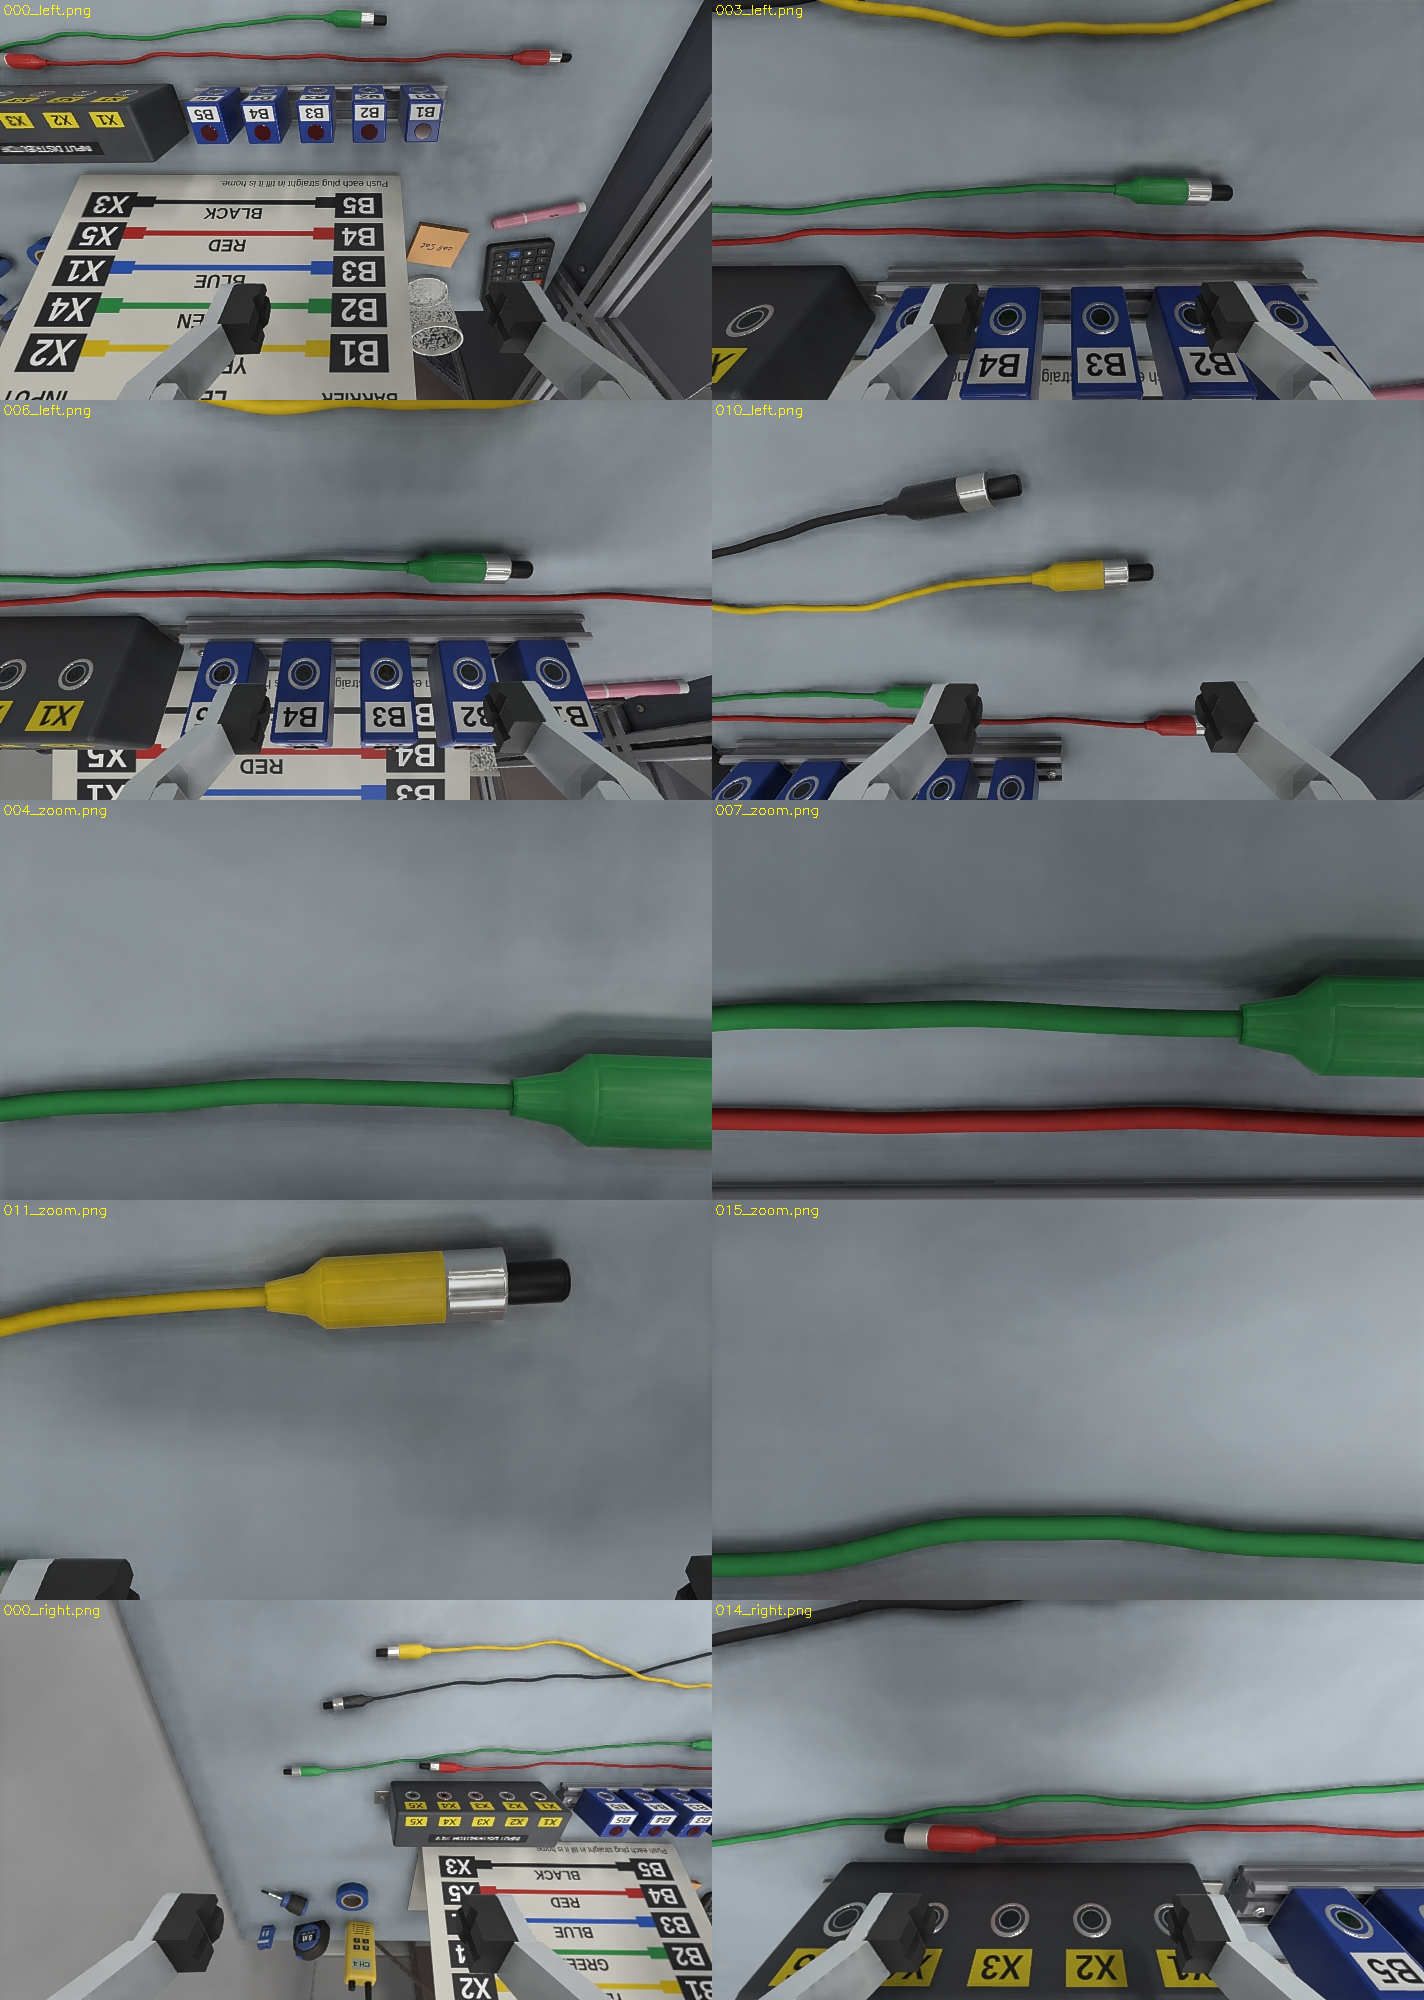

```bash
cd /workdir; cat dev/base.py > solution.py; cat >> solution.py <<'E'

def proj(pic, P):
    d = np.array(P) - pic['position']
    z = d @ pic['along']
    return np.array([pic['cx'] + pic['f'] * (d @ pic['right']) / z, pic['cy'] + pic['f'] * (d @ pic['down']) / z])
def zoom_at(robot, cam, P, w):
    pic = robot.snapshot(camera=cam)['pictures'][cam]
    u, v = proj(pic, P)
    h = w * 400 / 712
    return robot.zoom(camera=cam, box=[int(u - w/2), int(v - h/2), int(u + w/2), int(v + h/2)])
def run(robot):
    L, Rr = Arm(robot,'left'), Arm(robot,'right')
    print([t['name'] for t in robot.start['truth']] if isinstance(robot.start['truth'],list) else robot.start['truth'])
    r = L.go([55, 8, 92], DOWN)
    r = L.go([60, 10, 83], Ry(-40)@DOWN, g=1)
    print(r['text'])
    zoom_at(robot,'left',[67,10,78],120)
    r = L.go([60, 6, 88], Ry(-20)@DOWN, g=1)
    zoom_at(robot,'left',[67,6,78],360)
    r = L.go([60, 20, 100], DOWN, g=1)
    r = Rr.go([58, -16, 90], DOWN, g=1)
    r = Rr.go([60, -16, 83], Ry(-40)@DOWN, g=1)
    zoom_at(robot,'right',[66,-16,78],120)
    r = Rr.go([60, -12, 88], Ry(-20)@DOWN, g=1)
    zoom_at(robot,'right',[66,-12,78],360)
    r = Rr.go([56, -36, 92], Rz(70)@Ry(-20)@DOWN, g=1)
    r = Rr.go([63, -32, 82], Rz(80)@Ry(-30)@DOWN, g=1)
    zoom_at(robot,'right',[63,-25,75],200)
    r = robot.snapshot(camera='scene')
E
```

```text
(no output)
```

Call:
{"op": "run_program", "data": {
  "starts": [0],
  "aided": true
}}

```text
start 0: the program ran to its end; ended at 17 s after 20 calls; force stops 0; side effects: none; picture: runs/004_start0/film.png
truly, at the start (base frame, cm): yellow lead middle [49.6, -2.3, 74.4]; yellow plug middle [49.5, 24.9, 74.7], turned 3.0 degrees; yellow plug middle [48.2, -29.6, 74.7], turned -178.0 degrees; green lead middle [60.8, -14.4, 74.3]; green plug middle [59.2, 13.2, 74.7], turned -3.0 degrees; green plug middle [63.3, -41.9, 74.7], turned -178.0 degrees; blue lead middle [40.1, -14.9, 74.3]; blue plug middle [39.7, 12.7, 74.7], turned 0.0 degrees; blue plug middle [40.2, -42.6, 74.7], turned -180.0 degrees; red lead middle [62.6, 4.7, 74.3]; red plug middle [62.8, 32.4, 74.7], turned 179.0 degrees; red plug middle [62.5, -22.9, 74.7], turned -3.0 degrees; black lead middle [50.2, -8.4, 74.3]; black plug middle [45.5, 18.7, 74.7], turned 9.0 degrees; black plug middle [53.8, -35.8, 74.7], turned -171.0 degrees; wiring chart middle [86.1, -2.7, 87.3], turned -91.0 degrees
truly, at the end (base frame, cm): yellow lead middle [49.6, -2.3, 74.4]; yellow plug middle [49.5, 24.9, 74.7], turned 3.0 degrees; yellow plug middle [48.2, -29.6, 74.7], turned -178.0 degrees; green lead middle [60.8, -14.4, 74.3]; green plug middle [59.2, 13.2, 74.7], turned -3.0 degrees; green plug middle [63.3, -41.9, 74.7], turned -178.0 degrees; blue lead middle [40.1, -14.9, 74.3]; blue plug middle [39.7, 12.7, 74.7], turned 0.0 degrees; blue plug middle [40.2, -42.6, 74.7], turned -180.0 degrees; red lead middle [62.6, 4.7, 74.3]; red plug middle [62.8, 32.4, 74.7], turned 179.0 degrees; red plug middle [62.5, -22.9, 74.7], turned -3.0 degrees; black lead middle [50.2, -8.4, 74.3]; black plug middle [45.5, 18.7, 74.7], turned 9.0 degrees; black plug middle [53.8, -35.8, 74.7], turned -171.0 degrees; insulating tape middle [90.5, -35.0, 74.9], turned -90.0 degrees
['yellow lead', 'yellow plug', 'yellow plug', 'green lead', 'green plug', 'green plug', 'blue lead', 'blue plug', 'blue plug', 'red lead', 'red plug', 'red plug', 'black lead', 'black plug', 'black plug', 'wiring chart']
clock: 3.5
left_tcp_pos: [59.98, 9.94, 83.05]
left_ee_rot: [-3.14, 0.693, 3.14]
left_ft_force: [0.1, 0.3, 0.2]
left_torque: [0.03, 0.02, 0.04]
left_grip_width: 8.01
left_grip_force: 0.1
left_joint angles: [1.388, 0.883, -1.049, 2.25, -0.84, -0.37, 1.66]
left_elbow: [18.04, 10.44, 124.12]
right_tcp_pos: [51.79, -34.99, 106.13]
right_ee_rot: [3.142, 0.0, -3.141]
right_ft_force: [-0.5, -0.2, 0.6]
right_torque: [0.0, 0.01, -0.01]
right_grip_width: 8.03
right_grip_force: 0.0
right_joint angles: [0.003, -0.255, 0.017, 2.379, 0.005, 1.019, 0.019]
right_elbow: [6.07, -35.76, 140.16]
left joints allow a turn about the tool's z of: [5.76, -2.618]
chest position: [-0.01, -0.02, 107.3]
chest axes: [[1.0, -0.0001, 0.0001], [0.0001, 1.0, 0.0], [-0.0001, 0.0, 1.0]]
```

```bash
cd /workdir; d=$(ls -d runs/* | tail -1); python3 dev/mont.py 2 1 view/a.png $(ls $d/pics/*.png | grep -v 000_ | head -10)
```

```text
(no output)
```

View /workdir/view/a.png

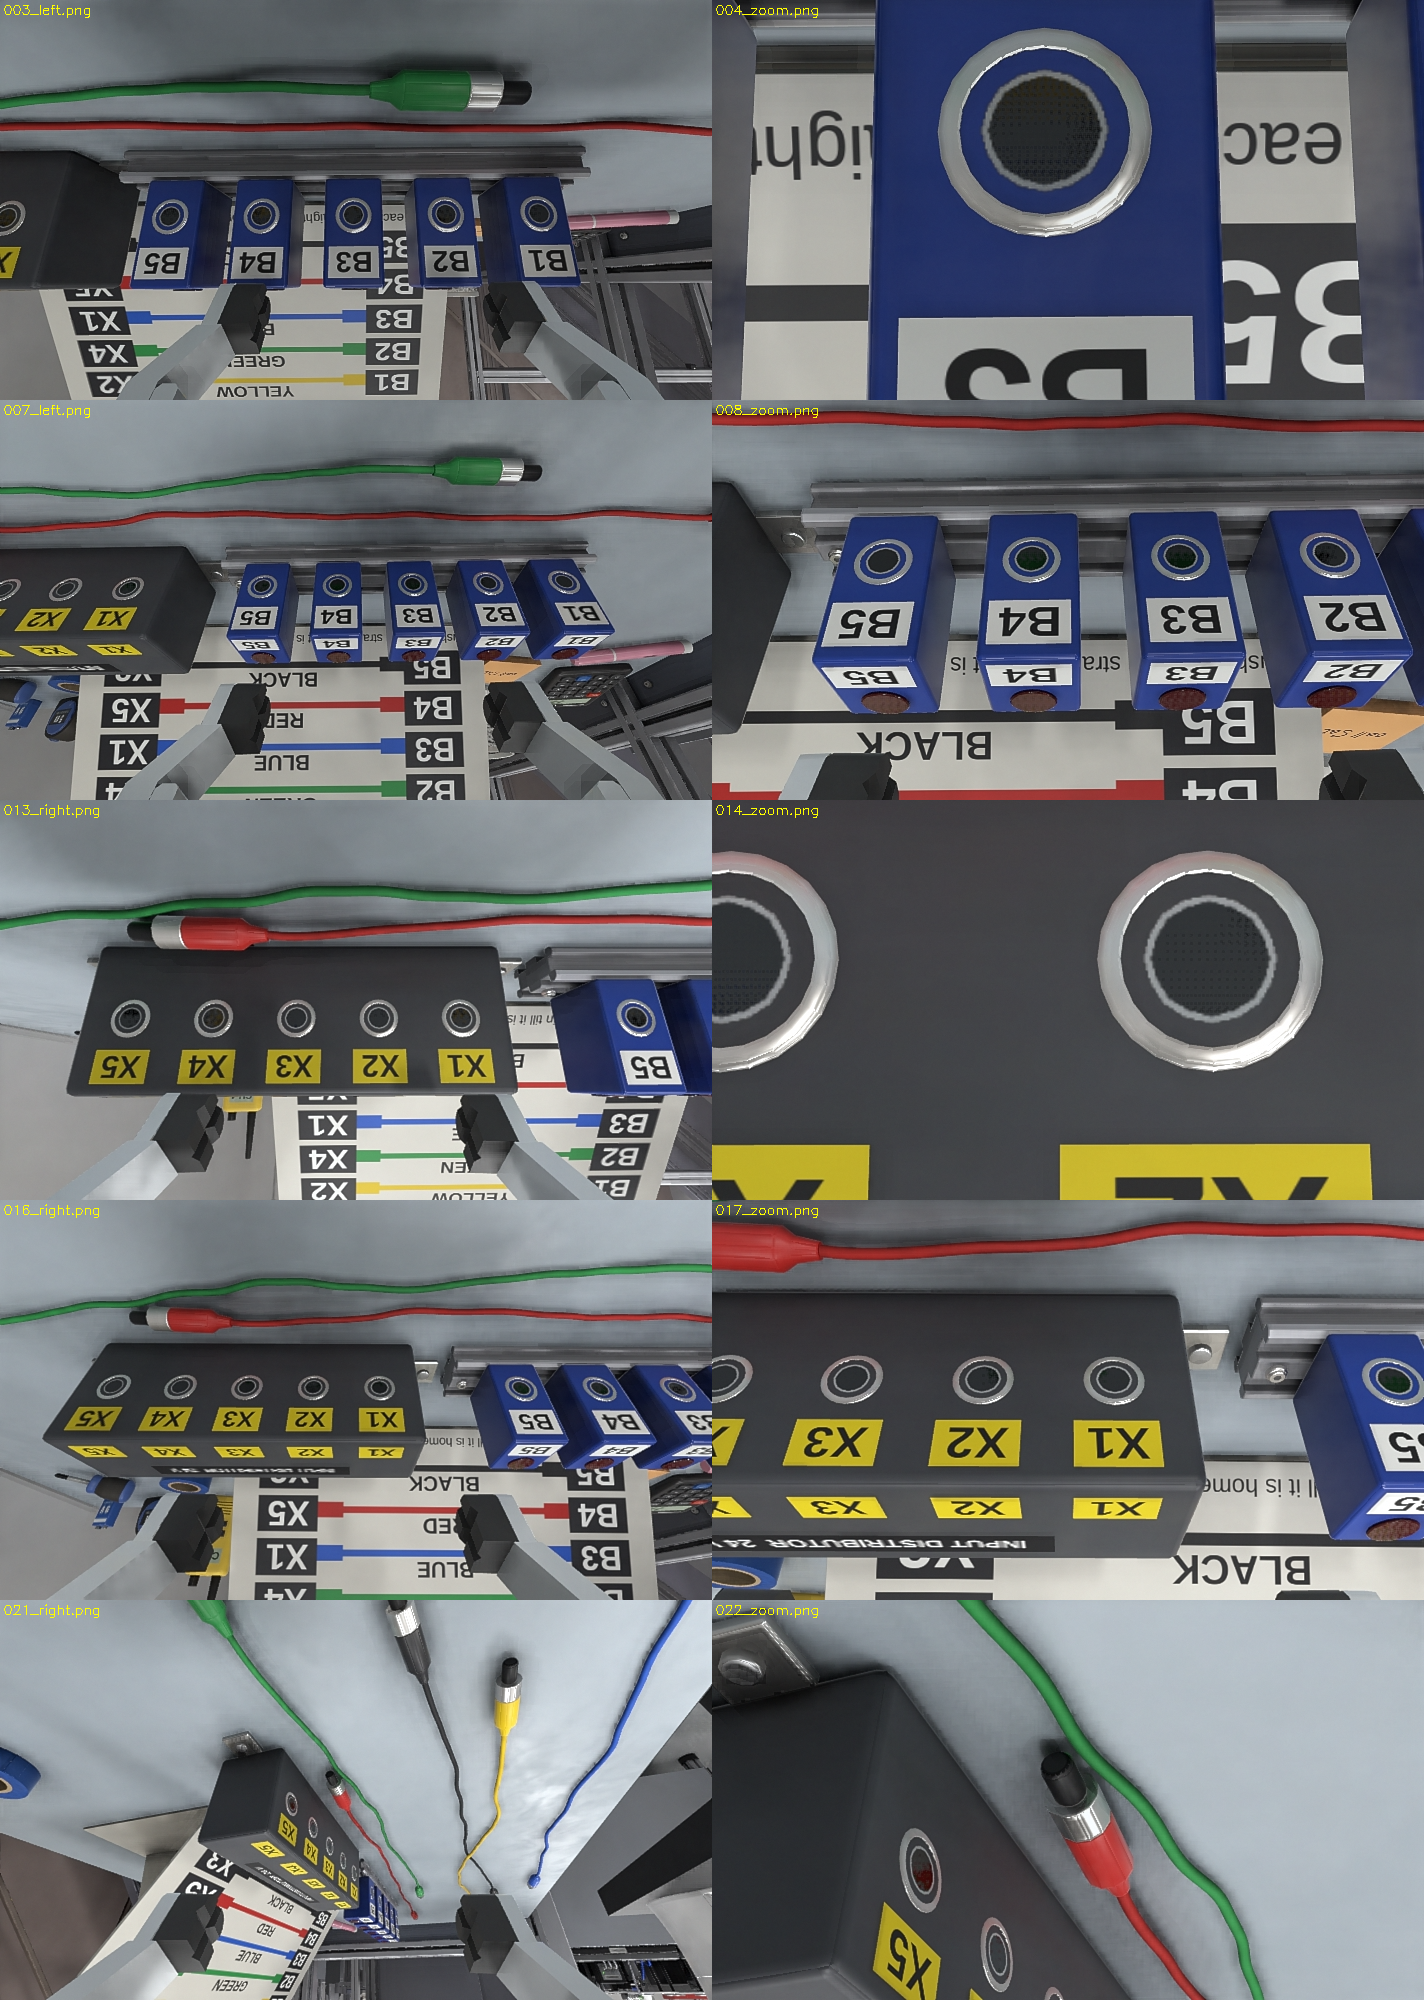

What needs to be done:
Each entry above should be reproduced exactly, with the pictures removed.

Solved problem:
```bash
cd /workdir; cat dev/base.py > solution.py; cat >> solution.py <<'E'

def proj(pic, P):
    d = np.array(P) - pic['position']
    z = d @ pic['along']
    return np.array([pic['cx'] + pic['f'] * (d @ pic['right']) / z, pic['cy'] + pic['f'] * (d @ pic['down']) / z])
def zoom_at(robot, cam, P, w):
    pic = robot.snapshot(camera=cam)['pictures'][cam]
    u, v = proj(pic, P)
    h = w * 400 / 712
    return robot.zoom(camera=cam, box=[int(u - w/2), int(v - h/2), int(u + w/2), int(v + h/2)])
def run(robot):
    L, Rr = Arm(robot,'left'), Arm(robot,'right')
    print([t['name'] for t in robot.start['truth']] if isinstance(robot.start['truth'],list) else robot.start['truth'])
    r = L.go([55, 8, 92], DOWN)
    r = L.go([60, 10, 83], Ry(-40)@DOWN, g=1)
    print(r['text'])
    zoom_at(robot,'left',[67,10,78],120)
    r = L.go([60, 6, 88], Ry(-20)@DOWN, g=1)
    zoom_at(robot,'left',[67,6,78],360)
    r = L.go([60, 20, 100], DOWN, g=1)
    r = Rr.go([58, -16, 90], DOWN, g=1)
    r = Rr.go([60, -16, 83], Ry(-40)@DOWN, g=1)
    zoom_at(robot,'right',[66,-16,78],120)
    r = Rr.go([60, -12, 88], Ry(-20)@DOWN, g=1)
    zoom_at(robot,'right',[66,-12,78],360)
    r = Rr.go([56, -36, 92], Rz(70)@Ry(-20)@DOWN, g=1)
    r = Rr.go([63, -32, 82], Rz(80)@Ry(-30)@DOWN, g=1)
    zoom_at(robot,'right',[63,-25,75],200)
    r = robot.snapshot(camera='scene')
E
```

```text
(no output)
```

Call:
{"op": "run_program", "data": {
  "starts": [0],
  "aided": true
}}

```text
start 0: the program ran to its end; ended at 17 s after 20 calls; force stops 0; side effects: none; picture: runs/004_start0/film.png
truly, at the start (base frame, cm): yellow lead middle [49.6, -2.3, 74.4]; yellow plug middle [49.5, 24.9, 74.7], turned 3.0 degrees; yellow plug middle [48.2, -29.6, 74.7], turned -178.0 degrees; green lead middle [60.8, -14.4, 74.3]; green plug middle [59.2, 13.2, 74.7], turned -3.0 degrees; green plug middle [63.3, -41.9, 74.7], turned -178.0 degrees; blue lead middle [40.1, -14.9, 74.3]; blue plug middle [39.7, 12.7, 74.7], turned 0.0 degrees; blue plug middle [40.2, -42.6, 74.7], turned -180.0 degrees; red lead middle [62.6, 4.7, 74.3]; red plug middle [62.8, 32.4, 74.7], turned 179.0 degrees; red plug middle [62.5, -22.9, 74.7], turned -3.0 degrees; black lead middle [50.2, -8.4, 74.3]; black plug middle [45.5, 18.7, 74.7], turned 9.0 degrees; black plug middle [53.8, -35.8, 74.7], turned -171.0 degrees; wiring chart middle [86.1, -2.7, 87.3], turned -91.0 degrees
truly, at the end (base frame, cm): yellow lead middle [49.6, -2.3, 74.4]; yellow plug middle [49.5, 24.9, 74.7], turned 3.0 degrees; yellow plug middle [48.2, -29.6, 74.7], turned -178.0 degrees; green lead middle [60.8, -14.4, 74.3]; green plug middle [59.2, 13.2, 74.7], turned -3.0 degrees; green plug middle [63.3, -41.9, 74.7], turned -178.0 degrees; blue lead middle [40.1, -14.9, 74.3]; blue plug middle [39.7, 12.7, 74.7], turned 0.0 degrees; blue plug middle [40.2, -42.6, 74.7], turned -180.0 degrees; red lead middle [62.6, 4.7, 74.3]; red plug middle [62.8, 32.4, 74.7], turned 179.0 degrees; red plug middle [62.5, -22.9, 74.7], turned -3.0 degrees; black lead middle [50.2, -8.4, 74.3]; black plug middle [45.5, 18.7, 74.7], turned 9.0 degrees; black plug middle [53.8, -35.8, 74.7], turned -171.0 degrees; insulating tape middle [90.5, -35.0, 74.9], turned -90.0 degrees
['yellow lead', 'yellow plug', 'yellow plug', 'green lead', 'green plug', 'green plug', 'blue lead', 'blue plug', 'blue plug', 'red lead', 'red plug', 'red plug', 'black lead', 'black plug', 'black plug', 'wiring chart']
clock: 3.5
left_tcp_pos: [59.98, 9.94, 83.05]
left_ee_rot: [-3.14, 0.693, 3.14]
left_ft_force: [0.1, 0.3, 0.2]
left_torque: [0.03, 0.02, 0.04]
left_grip_width: 8.01
left_grip_force: 0.1
left_joint angles: [1.388, 0.883, -1.049, 2.25, -0.84, -0.37, 1.66]
left_elbow: [18.04, 10.44, 124.12]
right_tcp_pos: [51.79, -34.99, 106.13]
right_ee_rot: [3.142, 0.0, -3.141]
right_ft_force: [-0.5, -0.2, 0.6]
right_torque: [0.0, 0.01, -0.01]
right_grip_width: 8.03
right_grip_force: 0.0
right_joint angles: [0.003, -0.255, 0.017, 2.379, 0.005, 1.019, 0.019]
right_elbow: [6.07, -35.76, 140.16]
left joints allow a turn about the tool's z of: [5.76, -2.618]
chest position: [-0.01, -0.02, 107.3]
chest axes: [[1.0, -0.0001, 0.0001], [0.0001, 1.0, 0.0], [-0.0001, 0.0, 1.0]]
```

```bash
cd /workdir; d=$(ls -d runs/* | tail -1); python3 dev/mont.py 2 1 view/a.png $(ls $d/pics/*.png | grep -v 000_ | head -10)
```

```text
(no output)
```

View /workdir/view/a.png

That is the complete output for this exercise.